七戸で生まれ育ち、地元の高校から埼玉県内の大学へ進学。警察官を目指し法学部を選びました。しかし卒業時に受けた試験は不合格。ガス会社に就職後も試験勉強を続けていましたが、激務が徐々に気力を奪っていきました。
「通勤に片道2時間かかっていたので、朝6時に家を出て、帰りはほぼ毎日深夜1時頃。営業兼技術者として、顧客回りをしていると週末もあまり休めない。そんな生活を2年続けたら、身体が悲鳴を上げました」
体調を崩し、やむをえず退職。電話ごしに父が言った「帰って来る?」の一言に、心から救われたといいます。
「だから、帰ったらしっかり家業を手伝おうと決めてました」

子どもの頃からの夢に決別し、水田と山ブドウ畑を父から引き継いだ小又さん。米は農協へ出荷、山ブドウは自社で加工しジュースにして販売していましたが、商品の幅を広げるべく、山ブドウワインで名をはせる『くずまきワイナリー』(岩手県葛巻町)へ研修に出向きました。
「ブドウを収穫し、破砕してタンクに入れ、酵母を入れて発酵させる。工程は単純なのに、できあがるワインはそれぞれ違うんです。ブドウの糖度や発酵温度などさまざまな要因が関係していると聞いて、視界が開けた気がしました。いいものを栽培するだけでなく、自分の手でさらにいいものにする。お客さんに届けるところまで自分でできたら、楽しいだろうって」

農業をやりたい人に、
七戸はうってつけ。

2018年にはジェトロ(日本貿易振興機構)の地域貢献事業に採択され、良質な白ワイン産出国として知られるルクセンブルクを訪れました。
「生産者がみんな個性的で、土壌にしろ栽培にしろ信念がすごくある。いいと思う畑なら、どんなに遠くても買い取ってワインを作る。日本だと他県に畑を持つようなもので、効率を考えるとなかなかできないですよ。『いいワインのためなら』って、そういうことを小規模ワイナリーが平気でするからすごい」

異国でワイン作りへの情熱に触れ、小又さんの夢がくっきりと輪郭を取り始めました。19年現在、山ブドウのほか10種類ほどヨーロッパ品種を栽培しています。
「ジビエ料理には山ブドウのワインが合うと言われています。同じ山の恵み同士、相性がいいんでしょうね。一方、七戸はにんにく、トマト、長いもなどの畑作や、肉用牛などの畜産も盛んです。山ブドウの可能性を追求しつつヨーロッパ品種でも、食材の個性を引き立てるワインが作れたらと思います」

〝100年事業〟と言われるワイン作りへの挑戦は始まったばかり。人員や資金、技術など、課題が多いことは事実です。しかし小又さんは、今度こそ夢を手放す気はありません。29歳の笑顔からは、問題をクリアする過程すら楽しんでいるような明るさが伝わります。

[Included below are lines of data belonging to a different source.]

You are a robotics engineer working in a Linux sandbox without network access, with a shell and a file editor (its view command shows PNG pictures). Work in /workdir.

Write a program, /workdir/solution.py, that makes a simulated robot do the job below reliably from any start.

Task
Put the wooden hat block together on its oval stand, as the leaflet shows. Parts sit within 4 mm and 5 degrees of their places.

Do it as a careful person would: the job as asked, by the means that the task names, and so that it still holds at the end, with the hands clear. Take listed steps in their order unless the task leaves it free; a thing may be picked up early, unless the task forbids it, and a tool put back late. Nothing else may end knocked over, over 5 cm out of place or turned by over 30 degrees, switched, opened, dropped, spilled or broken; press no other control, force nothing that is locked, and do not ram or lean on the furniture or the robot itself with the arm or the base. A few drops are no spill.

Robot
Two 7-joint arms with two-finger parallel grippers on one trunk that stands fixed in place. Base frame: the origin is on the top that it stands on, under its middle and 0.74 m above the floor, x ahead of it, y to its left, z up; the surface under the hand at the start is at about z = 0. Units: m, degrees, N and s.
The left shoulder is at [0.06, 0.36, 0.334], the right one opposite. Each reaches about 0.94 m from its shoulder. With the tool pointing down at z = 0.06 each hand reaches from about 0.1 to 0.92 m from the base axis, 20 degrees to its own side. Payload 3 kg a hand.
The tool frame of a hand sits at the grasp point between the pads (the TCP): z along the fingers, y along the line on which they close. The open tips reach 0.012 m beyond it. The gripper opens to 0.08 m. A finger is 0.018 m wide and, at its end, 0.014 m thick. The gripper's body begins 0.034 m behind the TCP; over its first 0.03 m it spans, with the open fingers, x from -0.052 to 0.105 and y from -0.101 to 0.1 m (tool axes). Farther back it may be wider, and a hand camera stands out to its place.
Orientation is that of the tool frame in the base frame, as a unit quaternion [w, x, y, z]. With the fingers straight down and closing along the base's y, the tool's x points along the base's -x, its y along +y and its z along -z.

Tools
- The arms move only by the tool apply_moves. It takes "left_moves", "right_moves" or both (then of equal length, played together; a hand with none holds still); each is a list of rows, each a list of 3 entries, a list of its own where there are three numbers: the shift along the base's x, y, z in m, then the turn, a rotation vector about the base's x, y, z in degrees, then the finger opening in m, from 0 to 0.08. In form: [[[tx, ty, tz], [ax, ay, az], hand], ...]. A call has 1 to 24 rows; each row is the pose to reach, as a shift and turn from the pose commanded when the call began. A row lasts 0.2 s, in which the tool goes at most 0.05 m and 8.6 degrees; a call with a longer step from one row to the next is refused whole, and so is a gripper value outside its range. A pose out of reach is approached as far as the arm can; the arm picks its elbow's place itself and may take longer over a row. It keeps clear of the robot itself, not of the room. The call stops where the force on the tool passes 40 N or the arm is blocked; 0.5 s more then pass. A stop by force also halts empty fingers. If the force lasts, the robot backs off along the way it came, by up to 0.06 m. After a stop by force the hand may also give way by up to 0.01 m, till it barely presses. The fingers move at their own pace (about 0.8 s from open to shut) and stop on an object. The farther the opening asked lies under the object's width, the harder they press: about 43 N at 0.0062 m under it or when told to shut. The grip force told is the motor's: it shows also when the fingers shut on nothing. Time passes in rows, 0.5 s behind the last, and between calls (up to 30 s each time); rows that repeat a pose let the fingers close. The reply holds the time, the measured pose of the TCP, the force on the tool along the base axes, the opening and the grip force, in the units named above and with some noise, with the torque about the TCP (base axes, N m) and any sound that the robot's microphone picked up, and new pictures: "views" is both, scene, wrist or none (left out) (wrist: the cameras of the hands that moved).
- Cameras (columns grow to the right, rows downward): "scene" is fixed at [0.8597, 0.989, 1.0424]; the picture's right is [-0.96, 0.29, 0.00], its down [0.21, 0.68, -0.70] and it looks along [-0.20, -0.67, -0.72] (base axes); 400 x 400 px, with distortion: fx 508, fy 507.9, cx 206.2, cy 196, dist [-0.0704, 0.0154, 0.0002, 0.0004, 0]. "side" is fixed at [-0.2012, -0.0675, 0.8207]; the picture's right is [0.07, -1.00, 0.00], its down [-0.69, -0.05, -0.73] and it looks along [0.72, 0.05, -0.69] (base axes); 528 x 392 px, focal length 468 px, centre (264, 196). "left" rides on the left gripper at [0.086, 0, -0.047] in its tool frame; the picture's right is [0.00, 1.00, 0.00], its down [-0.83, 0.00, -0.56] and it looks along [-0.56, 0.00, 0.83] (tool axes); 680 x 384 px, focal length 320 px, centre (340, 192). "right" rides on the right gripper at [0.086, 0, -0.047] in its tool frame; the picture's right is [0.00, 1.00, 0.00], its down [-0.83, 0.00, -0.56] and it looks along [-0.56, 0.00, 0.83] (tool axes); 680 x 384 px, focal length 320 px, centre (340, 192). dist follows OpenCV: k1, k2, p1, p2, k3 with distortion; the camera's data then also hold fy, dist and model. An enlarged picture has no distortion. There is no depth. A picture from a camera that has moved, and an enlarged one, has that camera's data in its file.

「七戸は農業を始めるには絶好の場所。空いている農地も多いし、機械やノウハウは僕が提供できます。国道沿いでアクセスがいいので、暮らすにも働くにも困らないし。…ってことで、農業を始めたい人、ワインに興味がある人は、ぜひ僕のところに来てください!」としっかりワイナリーをPR。また、現在計画中ですが県立七戸養護学校の在校生・卒業生を中心に呼びかけ、農福連携に向けても動き出しています。
現在の事務所は国道4号沿いにあり、かつての大型飲食店を買い取った建物。ガラス張りの内装を生かし、外からも見えるオープンな醸造所へと、この秋生まれ変わる予定です。